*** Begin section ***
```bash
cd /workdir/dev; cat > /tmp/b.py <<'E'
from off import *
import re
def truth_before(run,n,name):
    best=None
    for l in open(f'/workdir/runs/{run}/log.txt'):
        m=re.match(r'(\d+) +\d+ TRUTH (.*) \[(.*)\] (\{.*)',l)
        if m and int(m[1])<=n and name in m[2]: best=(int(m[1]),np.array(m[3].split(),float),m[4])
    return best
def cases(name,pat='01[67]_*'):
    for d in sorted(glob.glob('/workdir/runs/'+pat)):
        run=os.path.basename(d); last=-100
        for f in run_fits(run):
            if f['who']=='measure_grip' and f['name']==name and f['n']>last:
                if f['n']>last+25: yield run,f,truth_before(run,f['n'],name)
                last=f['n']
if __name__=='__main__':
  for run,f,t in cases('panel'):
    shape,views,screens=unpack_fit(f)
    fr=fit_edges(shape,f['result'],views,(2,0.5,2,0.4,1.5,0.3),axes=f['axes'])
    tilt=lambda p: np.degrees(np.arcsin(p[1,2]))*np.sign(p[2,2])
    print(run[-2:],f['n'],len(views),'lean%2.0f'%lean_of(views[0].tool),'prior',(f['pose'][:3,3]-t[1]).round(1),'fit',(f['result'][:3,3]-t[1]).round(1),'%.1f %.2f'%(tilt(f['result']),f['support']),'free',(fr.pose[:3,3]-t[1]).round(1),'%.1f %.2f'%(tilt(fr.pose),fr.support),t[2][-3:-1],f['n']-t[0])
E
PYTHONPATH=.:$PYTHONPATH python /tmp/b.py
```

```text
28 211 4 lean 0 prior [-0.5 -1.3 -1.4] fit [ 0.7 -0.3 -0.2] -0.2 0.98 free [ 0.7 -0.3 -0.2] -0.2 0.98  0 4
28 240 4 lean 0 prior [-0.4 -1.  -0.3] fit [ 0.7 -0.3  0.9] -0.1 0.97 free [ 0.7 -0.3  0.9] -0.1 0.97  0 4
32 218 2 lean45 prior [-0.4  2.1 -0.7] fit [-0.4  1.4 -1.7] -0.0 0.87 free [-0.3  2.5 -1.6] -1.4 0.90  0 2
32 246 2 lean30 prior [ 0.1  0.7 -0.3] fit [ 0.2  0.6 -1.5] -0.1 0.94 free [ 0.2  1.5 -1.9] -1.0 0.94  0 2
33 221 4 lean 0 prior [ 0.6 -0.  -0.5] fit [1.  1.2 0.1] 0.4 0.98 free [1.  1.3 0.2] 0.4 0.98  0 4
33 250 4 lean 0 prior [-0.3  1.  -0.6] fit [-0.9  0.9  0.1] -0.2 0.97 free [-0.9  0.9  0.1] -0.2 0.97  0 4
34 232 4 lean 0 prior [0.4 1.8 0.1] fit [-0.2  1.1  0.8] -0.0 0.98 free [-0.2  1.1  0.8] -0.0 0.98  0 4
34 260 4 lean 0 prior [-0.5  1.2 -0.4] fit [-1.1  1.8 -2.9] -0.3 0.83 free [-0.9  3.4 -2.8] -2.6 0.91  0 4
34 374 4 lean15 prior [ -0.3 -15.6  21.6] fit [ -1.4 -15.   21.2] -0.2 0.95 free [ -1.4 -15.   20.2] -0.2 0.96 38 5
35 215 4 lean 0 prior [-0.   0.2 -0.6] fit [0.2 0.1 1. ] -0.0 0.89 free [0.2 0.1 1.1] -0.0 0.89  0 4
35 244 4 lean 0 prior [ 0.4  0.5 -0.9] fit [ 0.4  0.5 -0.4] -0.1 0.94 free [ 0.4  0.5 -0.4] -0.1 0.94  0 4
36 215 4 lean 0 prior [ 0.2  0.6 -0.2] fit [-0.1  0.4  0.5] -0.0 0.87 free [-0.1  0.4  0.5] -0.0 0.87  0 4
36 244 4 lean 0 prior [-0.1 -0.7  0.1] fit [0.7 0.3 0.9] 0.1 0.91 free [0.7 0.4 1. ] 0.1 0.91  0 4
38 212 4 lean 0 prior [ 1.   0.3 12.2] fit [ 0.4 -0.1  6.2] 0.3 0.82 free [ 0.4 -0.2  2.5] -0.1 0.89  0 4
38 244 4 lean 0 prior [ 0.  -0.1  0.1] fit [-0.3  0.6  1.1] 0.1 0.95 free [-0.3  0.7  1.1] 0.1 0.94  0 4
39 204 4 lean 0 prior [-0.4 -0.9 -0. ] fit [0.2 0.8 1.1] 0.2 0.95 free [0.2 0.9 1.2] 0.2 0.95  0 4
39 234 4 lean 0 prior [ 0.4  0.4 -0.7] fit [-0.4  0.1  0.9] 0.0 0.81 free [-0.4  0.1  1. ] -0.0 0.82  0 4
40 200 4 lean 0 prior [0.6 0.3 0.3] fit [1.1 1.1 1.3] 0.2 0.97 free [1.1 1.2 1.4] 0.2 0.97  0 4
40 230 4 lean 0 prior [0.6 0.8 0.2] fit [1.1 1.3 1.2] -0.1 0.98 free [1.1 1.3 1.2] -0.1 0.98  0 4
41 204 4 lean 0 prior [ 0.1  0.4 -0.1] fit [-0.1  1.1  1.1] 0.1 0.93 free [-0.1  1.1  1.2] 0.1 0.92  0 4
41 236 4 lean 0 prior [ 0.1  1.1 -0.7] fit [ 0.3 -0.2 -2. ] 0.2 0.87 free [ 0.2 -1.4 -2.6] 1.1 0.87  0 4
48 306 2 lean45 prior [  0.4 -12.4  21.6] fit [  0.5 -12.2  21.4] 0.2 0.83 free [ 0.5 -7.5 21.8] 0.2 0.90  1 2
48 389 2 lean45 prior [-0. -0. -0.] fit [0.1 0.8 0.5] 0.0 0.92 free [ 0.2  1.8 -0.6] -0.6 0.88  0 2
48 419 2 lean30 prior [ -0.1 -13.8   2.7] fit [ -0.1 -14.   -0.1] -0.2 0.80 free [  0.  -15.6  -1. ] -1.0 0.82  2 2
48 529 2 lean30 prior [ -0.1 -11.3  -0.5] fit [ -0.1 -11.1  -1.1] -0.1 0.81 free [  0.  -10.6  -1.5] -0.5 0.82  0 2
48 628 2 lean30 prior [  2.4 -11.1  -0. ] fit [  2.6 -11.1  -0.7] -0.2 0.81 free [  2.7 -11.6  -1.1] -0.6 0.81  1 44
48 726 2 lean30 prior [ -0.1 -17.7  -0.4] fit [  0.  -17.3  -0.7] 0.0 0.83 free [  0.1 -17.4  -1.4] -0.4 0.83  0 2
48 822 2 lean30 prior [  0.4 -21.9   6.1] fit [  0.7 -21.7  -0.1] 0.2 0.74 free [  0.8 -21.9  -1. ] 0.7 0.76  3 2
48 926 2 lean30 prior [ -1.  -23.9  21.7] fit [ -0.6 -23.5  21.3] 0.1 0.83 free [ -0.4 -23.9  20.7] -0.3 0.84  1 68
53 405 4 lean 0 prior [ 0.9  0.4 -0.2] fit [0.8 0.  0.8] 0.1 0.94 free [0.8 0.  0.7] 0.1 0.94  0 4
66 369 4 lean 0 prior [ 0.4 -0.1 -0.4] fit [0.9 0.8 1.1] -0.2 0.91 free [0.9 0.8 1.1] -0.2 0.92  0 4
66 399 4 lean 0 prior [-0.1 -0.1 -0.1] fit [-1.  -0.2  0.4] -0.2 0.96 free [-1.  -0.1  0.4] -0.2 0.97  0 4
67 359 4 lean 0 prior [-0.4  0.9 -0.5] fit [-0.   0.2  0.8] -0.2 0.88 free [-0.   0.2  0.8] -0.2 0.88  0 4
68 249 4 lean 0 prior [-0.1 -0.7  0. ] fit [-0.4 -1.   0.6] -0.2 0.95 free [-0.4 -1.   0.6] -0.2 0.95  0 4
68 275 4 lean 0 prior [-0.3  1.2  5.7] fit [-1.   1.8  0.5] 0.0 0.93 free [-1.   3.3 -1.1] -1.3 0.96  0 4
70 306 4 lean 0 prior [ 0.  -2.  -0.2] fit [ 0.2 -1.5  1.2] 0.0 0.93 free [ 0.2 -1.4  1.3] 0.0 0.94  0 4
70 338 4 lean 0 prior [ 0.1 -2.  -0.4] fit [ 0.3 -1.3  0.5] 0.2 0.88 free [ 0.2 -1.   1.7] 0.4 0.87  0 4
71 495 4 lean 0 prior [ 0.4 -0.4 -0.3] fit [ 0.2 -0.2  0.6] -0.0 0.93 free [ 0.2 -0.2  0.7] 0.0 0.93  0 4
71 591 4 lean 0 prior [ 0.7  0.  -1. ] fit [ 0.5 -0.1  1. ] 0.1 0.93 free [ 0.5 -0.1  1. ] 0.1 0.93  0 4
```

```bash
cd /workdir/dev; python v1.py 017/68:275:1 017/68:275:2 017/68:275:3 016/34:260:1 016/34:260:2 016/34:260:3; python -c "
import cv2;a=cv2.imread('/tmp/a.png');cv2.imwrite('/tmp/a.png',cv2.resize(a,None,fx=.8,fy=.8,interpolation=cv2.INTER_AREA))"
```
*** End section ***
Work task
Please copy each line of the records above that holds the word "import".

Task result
from off import *
import re
import cv2;a=cv2.imread('/tmp/a.png');cv2.imwrite('/tmp/a.png',cv2.resize(a,None,fx=.8,fy=.8,interpolation=cv2.INTER_AREA))"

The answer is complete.